Mayor Brandon Johnson on Wednesday blasted a nascent effort to establish a legal tool for voters to recall Chicago mayors, calling it “disingenuous” and saying it is backed by “extreme right wing” political rivals.
The mayor’s comments came after a Lakeview resident earlier this month created a political committee with the Illinois State Board of Elections seeking “to establish a recall mechanism for the Chicago Office of Mayor.” State law does not currently provide a legal apparatus for voters across Illinois municipalities to recall mayors.
“Voters get an opportunity every two years, four years,” Johnson said, adding that the “extreme right wing” is “not pleased” with the diversity of Johnson’s cabinet.
“It’s some dude from the suburbs who is mad about the diversity and the formation which we have put forward,” the mayor said, before laying out several of the progressive initiatives his administration has passed in his nearly one year in office, including a paid leave policy and abolishing the city’s subminimum wage for tipped workers.
While Johnson said the effort was started by a suburbanite, the man who created the committee is 58-year-old Daniel Boland of the North Side’s Lakeview neighborhood. A technology salesman who said he votes “straight down the middle,” Boland is organizing the push not just because he disagrees with the mayor’s policies, but because he “believes in democracy, direct democracy,” he said.
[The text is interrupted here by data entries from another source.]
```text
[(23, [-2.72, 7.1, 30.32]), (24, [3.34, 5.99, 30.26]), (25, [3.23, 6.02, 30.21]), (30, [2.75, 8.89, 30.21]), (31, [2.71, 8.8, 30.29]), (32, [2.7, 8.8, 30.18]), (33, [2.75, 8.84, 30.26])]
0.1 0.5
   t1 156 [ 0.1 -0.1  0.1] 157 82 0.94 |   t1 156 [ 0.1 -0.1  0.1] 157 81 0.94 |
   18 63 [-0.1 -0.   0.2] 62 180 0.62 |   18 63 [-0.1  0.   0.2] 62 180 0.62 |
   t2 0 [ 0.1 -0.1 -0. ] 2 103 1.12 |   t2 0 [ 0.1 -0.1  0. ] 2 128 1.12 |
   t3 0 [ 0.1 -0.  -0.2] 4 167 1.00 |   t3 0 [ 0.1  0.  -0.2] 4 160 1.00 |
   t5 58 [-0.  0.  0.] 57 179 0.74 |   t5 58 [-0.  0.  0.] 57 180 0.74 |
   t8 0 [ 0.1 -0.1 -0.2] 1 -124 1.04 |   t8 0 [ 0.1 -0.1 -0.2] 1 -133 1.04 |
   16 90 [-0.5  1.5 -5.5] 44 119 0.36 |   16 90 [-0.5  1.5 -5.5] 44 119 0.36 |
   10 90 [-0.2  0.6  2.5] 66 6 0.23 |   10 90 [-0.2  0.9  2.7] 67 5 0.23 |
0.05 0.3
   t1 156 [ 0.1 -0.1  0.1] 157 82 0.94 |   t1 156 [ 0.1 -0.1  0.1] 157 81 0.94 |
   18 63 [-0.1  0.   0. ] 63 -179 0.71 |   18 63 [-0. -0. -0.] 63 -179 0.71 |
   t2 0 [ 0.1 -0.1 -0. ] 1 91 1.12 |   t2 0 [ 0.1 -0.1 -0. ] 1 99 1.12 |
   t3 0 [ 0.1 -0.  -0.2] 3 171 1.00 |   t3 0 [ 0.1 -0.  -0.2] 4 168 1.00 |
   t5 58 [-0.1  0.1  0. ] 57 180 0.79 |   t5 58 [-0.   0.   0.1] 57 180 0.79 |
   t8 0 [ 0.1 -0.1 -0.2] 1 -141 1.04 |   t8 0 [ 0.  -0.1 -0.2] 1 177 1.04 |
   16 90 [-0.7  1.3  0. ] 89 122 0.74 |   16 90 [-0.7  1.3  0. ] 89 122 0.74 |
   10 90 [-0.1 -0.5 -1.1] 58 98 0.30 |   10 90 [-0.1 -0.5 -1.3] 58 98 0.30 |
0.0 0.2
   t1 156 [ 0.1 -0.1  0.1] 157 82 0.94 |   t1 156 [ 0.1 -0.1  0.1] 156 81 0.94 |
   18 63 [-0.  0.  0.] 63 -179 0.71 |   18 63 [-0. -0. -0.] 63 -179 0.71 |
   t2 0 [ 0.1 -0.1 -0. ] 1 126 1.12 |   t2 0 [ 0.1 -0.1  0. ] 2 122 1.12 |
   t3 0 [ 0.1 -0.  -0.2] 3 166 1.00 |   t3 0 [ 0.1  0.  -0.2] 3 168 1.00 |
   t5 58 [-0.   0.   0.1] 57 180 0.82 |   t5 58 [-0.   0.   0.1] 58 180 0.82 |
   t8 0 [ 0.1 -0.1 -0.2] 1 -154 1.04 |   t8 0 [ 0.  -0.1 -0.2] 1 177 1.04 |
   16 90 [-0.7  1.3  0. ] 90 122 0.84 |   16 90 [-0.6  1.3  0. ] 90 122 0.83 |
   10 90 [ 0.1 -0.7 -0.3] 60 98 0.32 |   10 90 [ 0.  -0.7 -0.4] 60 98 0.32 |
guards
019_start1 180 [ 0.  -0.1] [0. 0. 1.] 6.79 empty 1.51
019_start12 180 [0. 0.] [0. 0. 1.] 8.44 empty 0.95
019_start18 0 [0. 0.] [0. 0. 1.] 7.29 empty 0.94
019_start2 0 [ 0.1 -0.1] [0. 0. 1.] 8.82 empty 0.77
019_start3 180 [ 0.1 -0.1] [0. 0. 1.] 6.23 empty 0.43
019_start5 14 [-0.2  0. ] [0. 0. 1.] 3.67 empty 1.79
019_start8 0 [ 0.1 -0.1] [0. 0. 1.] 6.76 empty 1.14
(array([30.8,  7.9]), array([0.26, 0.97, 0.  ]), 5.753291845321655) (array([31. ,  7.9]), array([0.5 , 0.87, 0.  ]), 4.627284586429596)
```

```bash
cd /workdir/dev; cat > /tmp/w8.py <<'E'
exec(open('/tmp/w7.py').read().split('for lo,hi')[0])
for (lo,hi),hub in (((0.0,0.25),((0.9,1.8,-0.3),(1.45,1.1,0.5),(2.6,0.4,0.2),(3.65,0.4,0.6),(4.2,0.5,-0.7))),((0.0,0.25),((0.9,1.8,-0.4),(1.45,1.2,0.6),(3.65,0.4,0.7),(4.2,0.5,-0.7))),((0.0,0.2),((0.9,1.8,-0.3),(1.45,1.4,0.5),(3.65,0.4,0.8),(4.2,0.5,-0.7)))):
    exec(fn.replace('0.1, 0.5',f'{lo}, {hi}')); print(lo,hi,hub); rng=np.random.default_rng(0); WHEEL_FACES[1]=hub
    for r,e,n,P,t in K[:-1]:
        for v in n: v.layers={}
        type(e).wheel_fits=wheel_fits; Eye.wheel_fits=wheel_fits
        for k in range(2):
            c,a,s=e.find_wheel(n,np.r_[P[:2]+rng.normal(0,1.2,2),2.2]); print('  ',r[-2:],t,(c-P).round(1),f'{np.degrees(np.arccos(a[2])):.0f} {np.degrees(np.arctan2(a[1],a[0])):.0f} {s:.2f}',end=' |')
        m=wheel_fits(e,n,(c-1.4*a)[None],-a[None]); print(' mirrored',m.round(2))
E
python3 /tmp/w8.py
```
“If the mayor is taking this personally, he shouldn’t, because he ran on transparency and accountability,” he said. “This is about good government. It’s not about left-wing or right-wing.”
Regardless of his motivations, there’s little doubt that it’s a steep climb to get the referendum on the general election ballot in November.
Under Illinois law, Boland would need to collect 56,463 valid signatures on his petition by Aug. 5 for the recall mechanism question to appear on ballots in Chicago this fall. Boland acknowledged Wednesday that he currently doesn’t yet have any signatures.
If the question makes it onto Chicago’s November ballots, a majority of voters would need to approve it and then recall supporters would likely have to collect an even larger number of signatures as part of another petition drive before a formal recall vote could be placed on a subsequent ballot — likely years into Johnson’s first term.
Previous mayoral recall talks have gone nowhere, including when state Rep. La Shawn Ford, a Chicago Democrat, floated the idea of recalling then-Mayor Rahm Emanuel following his handling of the police shooting death of Laquan McDonald. In Buffalo Grove, though, a trustee was successfully recalled in 2010.
Boland said he’s been motivated to move forward with the recall effort because he’s unhappy with Johnson’s efforts dealing with youth crime and the ongoing migrant crisis.
“The mayor should be accountable to the people of Chicago not just on Election Day, but every day,” he said. “And that’s true for every mayor.”